XGBoost + SHAP: Building an Explainable House Price Predictor (R²=0.88)

XGBoostSHAPFlask APIExplainability

Predicting house prices is easy. Predicting them accurately and explaining exactly why the model arrived at that number — that's the harder problem. That's what I built.

Why Explainability Matters in ML

A model that says "this house is worth ₹45 lakhs" is useful. A model that says "this house is worth ₹45 lakhs — primarily because it's 3BHK (+₹8L), in a high-demand neighborhood (+₹12L), built post-2015 (+₹5L), but loses value since it has no covered parking (-₹3L)" is actually actionable.

That's the difference SHAP makes. And that's exactly what users see when they use this application.
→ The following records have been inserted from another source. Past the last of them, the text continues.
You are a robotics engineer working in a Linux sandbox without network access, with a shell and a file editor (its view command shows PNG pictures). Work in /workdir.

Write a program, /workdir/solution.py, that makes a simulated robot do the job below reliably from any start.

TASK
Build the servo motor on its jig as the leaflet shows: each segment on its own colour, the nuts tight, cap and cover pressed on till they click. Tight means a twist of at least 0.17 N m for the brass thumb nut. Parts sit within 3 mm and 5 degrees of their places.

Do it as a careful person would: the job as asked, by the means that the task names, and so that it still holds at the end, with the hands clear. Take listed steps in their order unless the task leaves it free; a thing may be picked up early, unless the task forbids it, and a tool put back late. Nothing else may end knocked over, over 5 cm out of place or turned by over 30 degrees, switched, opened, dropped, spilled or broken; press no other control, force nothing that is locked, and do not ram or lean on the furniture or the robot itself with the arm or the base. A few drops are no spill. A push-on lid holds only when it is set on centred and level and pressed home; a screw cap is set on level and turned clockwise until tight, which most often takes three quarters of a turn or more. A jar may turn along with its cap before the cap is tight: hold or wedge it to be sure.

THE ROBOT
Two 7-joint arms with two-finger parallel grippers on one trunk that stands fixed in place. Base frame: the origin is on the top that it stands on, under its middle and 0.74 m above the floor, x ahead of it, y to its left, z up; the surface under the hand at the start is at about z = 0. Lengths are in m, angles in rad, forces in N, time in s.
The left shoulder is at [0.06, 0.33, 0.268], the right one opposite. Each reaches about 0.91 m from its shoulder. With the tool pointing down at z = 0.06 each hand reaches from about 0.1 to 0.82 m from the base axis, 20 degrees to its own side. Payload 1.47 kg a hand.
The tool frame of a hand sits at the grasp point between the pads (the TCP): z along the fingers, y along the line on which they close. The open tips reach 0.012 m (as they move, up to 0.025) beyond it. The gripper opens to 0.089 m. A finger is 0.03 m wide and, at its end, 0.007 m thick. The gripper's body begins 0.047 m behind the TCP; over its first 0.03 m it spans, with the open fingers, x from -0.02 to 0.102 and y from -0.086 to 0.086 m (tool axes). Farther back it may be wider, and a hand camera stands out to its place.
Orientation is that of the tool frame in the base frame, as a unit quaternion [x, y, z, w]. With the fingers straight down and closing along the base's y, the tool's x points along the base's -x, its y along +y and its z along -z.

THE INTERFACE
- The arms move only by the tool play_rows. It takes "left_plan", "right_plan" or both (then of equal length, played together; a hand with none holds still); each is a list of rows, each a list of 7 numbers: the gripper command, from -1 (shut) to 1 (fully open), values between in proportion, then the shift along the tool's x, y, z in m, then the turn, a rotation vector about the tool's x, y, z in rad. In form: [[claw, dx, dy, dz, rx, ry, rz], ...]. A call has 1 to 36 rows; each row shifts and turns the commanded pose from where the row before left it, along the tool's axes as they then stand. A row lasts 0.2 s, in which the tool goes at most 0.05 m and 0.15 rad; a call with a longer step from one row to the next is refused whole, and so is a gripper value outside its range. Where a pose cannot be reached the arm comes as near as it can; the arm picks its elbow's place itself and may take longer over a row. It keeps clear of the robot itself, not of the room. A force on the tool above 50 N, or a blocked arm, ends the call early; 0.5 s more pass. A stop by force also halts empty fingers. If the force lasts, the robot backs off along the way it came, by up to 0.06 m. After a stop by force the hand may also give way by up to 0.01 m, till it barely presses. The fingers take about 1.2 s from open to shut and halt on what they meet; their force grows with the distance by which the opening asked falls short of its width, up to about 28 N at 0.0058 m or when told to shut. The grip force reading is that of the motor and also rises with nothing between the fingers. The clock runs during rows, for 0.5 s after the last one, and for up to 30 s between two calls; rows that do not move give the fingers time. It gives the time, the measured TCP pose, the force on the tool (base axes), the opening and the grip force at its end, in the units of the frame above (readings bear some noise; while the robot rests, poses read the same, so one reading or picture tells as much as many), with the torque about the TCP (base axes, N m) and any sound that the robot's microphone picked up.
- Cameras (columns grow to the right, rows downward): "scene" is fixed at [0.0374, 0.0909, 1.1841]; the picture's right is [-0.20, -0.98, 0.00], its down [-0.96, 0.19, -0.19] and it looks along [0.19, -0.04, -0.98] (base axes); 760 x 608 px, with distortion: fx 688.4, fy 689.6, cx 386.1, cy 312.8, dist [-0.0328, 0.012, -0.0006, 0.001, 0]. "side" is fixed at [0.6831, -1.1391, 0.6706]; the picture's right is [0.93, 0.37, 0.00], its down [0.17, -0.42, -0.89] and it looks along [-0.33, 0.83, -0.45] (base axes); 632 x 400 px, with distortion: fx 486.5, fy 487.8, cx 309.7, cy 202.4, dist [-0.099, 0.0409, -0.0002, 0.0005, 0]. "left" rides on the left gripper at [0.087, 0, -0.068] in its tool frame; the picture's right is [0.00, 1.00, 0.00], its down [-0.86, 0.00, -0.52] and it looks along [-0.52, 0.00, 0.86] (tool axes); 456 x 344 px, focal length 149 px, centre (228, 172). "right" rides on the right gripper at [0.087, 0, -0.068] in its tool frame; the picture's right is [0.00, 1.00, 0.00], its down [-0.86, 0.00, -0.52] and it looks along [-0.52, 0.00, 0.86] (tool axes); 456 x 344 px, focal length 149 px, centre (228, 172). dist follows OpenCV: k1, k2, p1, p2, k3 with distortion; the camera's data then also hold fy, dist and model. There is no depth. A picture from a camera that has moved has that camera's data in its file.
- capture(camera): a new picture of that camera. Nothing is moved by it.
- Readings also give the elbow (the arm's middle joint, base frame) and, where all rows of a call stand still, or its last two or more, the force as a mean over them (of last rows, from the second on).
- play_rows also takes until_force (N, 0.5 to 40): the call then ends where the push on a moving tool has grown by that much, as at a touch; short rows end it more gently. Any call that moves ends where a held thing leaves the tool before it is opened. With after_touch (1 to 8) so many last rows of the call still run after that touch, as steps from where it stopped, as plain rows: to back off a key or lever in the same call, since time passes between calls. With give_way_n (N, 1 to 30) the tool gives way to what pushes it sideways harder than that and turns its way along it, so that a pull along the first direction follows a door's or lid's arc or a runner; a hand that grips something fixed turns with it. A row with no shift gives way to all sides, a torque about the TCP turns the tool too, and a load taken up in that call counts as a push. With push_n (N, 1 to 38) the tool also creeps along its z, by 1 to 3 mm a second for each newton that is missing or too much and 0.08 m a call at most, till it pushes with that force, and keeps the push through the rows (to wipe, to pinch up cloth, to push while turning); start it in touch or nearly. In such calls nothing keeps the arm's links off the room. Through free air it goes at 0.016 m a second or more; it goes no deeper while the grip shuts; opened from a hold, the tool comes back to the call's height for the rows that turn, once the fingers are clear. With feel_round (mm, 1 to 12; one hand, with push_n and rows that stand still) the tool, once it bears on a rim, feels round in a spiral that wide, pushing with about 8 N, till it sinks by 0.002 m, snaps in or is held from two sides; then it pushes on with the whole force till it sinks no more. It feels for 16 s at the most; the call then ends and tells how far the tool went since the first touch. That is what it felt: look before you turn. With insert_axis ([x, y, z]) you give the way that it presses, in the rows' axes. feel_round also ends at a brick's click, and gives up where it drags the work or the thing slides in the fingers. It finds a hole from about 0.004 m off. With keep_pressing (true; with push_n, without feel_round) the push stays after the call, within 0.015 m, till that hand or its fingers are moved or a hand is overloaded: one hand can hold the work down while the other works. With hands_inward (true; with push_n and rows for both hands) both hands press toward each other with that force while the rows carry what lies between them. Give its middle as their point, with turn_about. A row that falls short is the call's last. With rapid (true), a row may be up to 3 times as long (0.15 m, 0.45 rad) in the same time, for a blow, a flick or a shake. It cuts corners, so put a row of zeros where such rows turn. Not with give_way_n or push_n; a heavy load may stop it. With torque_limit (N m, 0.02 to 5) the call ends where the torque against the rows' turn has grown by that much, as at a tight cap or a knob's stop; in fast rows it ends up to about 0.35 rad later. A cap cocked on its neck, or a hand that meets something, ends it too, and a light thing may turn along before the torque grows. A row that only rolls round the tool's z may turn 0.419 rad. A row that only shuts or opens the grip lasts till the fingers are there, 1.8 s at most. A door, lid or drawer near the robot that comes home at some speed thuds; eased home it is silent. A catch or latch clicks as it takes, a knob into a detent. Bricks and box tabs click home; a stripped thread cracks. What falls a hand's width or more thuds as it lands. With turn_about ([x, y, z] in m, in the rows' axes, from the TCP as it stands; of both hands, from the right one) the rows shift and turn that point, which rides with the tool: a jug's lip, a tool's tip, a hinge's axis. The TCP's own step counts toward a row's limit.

Feature Engineering: Where the R² Lives

Raw data is never model-ready. Here's what I engineered beyond the baseline features:

  • price_per_sqft — normalized area relative price signal
  • age_of_property — derived from year_built, accounts for depreciation curve
  • location_tier — locality encoded into demand tiers (1-5) based on median historical prices
  • amenity_score — weighted sum of amenities (gym, parking, swimming pool, etc.)
  • distance_to_hub — Euclidean distance to nearest commercial/IT hub

Feature engineering alone moved the baseline R² from 0.72 to 0.84. The remaining 0.04 came from hyperparameter tuning.

XGBoost: The Model

import xgboost as xgb
from sklearn.model_selection import GridSearchCV

model = xgb.XGBRegressor(
    n_estimators=800,
    learning_rate=0.05,
    max_depth=6,
    subsample=0.8,
    colsample_bytree=0.8,
    reg_alpha=0.1,     # L1 regularization
    reg_lambda=1.0,    # L2 regularization
    random_state=42
)

model.fit(X_train, y_train,
          eval_set=[(X_val, y_val)],
          early_stopping_rounds=50,
          verbose=False)

SHAP: The Explainability Layer

SHAP (SHapley Additive exPlanations) computes the contribution of each feature to each individual prediction. It's mathematically grounded in game theory — each feature's contribution is its "Shapley value."

import shap

explainer = shap.TreeExplainer(model)
shap_values = explainer.shap_values(X_input)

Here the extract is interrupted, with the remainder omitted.